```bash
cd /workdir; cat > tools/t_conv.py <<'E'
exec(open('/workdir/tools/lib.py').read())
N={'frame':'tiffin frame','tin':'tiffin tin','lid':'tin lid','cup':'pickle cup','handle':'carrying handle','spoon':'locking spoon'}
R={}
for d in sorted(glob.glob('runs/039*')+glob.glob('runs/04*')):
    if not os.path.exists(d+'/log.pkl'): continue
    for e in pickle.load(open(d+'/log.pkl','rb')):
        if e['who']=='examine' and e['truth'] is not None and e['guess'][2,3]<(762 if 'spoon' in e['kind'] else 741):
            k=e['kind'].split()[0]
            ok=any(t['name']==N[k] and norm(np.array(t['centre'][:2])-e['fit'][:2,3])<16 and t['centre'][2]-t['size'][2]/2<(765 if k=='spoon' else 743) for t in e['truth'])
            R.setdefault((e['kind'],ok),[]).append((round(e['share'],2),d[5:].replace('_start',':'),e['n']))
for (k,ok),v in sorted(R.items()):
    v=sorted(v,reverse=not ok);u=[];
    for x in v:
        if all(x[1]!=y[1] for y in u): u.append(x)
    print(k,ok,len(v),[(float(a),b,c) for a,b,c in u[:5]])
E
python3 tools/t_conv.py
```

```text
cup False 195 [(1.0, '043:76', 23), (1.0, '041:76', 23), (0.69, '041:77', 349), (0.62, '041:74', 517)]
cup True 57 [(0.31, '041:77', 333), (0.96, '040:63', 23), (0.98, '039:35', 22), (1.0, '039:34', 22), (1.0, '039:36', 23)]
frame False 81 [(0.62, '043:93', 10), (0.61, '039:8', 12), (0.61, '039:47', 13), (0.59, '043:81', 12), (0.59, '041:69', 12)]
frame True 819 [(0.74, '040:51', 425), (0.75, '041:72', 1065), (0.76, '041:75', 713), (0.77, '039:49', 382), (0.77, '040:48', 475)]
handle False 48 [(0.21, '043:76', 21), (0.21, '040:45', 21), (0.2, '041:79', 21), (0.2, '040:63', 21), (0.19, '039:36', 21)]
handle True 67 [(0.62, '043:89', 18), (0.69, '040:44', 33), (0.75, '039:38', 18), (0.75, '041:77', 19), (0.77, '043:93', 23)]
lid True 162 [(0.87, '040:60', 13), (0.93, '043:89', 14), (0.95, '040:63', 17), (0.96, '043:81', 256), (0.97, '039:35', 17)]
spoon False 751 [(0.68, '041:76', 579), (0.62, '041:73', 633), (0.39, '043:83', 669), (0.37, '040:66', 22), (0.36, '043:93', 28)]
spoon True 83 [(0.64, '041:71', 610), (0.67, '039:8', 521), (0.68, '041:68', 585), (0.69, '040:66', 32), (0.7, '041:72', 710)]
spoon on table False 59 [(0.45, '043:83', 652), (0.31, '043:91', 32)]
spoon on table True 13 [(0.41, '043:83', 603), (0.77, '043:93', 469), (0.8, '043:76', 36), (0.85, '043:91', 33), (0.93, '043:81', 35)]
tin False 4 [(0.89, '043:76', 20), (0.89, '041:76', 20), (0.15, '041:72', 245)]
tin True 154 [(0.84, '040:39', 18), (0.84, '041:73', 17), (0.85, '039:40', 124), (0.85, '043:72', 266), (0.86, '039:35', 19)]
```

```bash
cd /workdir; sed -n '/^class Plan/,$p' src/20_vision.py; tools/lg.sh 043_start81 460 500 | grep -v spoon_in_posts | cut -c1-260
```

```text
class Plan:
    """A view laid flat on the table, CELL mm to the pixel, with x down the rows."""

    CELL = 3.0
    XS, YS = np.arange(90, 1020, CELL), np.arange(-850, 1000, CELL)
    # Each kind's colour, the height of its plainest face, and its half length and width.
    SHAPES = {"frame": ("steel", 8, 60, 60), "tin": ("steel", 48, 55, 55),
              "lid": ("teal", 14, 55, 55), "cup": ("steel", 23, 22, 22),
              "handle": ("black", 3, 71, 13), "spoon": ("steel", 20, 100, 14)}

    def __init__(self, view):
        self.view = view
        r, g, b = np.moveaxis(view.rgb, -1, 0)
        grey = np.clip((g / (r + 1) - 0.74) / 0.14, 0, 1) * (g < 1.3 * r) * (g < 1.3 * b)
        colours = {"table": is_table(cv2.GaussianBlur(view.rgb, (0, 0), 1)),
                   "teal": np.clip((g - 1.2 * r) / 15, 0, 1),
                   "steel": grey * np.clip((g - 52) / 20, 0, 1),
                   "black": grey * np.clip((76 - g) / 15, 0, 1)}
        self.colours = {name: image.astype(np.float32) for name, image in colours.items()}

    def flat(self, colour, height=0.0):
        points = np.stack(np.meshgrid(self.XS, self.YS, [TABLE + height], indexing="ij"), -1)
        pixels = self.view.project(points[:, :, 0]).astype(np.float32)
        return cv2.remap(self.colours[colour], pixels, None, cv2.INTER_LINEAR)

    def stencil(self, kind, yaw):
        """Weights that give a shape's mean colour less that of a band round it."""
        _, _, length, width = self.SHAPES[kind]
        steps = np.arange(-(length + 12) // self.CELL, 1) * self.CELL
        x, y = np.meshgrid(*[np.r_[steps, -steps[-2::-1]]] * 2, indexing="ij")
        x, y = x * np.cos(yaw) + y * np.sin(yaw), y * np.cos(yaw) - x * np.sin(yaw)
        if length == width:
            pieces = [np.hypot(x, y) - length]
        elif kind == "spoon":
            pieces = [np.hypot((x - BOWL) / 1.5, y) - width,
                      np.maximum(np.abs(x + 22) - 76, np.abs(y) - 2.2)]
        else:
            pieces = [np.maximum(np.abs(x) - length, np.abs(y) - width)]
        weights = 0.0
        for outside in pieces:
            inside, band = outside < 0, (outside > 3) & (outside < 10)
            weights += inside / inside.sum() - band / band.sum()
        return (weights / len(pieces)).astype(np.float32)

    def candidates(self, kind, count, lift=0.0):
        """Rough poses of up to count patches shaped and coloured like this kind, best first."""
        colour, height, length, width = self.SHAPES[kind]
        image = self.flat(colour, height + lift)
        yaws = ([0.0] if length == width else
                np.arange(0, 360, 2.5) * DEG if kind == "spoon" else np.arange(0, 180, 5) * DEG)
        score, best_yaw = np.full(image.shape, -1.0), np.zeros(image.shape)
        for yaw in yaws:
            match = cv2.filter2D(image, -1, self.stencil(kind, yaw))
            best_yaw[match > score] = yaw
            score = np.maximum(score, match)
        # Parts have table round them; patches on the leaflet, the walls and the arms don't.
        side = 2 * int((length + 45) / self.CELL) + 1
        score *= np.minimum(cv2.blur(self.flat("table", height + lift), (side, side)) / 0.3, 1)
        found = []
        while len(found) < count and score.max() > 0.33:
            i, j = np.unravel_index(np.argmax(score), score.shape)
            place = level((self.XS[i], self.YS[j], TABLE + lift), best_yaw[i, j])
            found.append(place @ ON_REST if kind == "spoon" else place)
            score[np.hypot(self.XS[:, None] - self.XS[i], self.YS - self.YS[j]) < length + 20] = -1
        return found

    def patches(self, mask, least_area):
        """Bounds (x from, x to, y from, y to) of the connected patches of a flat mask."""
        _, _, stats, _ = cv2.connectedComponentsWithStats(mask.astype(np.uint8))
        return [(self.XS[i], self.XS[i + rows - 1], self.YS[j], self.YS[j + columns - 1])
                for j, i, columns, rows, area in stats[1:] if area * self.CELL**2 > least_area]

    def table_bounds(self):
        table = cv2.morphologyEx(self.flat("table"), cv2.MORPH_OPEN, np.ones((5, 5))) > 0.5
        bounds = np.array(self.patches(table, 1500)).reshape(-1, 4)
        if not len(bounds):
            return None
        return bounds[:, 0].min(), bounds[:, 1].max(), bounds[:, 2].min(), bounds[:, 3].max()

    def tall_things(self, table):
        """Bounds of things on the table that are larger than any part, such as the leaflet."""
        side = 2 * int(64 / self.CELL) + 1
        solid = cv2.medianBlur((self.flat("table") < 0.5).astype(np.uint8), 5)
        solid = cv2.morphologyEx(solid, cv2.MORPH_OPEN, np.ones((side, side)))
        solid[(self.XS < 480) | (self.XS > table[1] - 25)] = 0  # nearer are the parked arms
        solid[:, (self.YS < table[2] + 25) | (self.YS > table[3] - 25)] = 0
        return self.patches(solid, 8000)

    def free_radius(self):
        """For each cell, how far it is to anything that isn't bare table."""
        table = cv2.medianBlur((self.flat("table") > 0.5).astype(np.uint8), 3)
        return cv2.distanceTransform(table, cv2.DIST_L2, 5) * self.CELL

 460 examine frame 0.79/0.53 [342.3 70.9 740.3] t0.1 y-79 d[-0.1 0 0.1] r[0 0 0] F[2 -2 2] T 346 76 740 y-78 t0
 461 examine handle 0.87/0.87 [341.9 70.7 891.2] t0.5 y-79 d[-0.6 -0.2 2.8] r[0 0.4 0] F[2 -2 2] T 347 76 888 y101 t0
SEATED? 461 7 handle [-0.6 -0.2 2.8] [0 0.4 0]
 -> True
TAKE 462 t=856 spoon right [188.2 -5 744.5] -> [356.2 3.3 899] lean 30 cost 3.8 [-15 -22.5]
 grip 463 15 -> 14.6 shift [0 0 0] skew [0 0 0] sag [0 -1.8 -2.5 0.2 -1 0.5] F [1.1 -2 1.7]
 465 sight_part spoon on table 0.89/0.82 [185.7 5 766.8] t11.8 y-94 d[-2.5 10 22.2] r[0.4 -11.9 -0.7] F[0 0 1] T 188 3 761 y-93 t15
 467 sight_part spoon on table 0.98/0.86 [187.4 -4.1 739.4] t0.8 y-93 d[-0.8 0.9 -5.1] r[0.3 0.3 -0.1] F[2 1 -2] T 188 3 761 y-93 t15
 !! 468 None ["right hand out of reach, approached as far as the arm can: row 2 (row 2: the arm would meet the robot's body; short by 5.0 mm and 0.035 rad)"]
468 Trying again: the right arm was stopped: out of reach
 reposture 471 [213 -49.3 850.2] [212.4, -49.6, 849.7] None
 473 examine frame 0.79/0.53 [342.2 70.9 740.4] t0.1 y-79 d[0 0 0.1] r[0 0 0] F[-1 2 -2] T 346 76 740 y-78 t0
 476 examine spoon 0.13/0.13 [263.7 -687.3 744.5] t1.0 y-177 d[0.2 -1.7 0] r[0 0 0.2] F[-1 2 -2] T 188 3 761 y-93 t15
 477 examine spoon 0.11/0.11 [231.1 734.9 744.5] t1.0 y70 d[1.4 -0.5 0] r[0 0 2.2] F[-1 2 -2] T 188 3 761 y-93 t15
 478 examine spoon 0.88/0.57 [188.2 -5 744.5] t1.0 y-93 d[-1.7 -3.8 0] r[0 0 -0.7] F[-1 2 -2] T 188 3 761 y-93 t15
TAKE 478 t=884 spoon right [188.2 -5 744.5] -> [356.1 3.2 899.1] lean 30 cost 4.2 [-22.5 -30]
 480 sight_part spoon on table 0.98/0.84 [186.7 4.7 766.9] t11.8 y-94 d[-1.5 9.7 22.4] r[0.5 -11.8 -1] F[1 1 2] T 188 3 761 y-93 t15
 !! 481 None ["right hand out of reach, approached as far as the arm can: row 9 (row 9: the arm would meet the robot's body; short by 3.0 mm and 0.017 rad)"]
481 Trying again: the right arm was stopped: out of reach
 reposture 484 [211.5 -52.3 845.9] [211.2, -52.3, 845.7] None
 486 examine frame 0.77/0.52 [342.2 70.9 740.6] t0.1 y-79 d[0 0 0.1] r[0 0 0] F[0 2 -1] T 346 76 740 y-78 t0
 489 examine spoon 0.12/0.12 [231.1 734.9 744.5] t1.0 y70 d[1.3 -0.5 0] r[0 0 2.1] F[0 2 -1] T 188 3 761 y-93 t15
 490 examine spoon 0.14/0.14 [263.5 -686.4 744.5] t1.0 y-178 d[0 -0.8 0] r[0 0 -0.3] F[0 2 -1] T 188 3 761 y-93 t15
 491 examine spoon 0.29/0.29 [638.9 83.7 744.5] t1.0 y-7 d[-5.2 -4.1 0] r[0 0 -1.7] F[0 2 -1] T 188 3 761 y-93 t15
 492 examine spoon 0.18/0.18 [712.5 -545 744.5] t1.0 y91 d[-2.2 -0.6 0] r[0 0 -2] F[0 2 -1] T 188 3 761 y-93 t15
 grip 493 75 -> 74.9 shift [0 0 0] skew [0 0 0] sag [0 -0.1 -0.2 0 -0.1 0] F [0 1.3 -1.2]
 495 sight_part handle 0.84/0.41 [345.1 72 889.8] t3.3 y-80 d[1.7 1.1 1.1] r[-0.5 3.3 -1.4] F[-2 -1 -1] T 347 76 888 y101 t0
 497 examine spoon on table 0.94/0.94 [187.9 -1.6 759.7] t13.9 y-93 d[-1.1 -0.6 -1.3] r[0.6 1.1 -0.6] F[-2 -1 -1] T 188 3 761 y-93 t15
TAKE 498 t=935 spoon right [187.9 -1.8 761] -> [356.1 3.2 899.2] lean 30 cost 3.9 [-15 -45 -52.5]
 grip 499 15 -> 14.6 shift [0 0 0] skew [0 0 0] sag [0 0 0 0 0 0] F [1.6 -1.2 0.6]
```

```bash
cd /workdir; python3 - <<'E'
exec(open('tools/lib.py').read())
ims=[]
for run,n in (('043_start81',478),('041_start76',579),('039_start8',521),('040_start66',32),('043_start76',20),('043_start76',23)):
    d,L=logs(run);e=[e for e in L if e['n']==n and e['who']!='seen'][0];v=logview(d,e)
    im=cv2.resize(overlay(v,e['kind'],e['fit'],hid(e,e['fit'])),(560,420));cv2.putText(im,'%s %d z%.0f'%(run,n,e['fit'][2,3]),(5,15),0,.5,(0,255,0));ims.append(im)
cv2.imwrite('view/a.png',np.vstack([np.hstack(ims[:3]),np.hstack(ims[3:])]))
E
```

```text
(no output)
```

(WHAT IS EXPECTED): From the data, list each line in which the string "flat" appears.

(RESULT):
    """A view laid flat on the table, CELL mm to the pixel, with x down the rows."""
    def flat(self, colour, height=0.0):
        image = self.flat(colour, height + lift)
        score *= np.minimum(cv2.blur(self.flat("table", height + lift), (side, side)) / 0.3, 1)
        """Bounds (x from, x to, y from, y to) of the connected patches of a flat mask."""
        table = cv2.morphologyEx(self.flat("table"), cv2.MORPH_OPEN, np.ones((5, 5))) > 0.5
        solid = cv2.medianBlur((self.flat("table") < 0.5).astype(np.uint8), 5)
        table = cv2.medianBlur((self.flat("table") > 0.5).astype(np.uint8), 3)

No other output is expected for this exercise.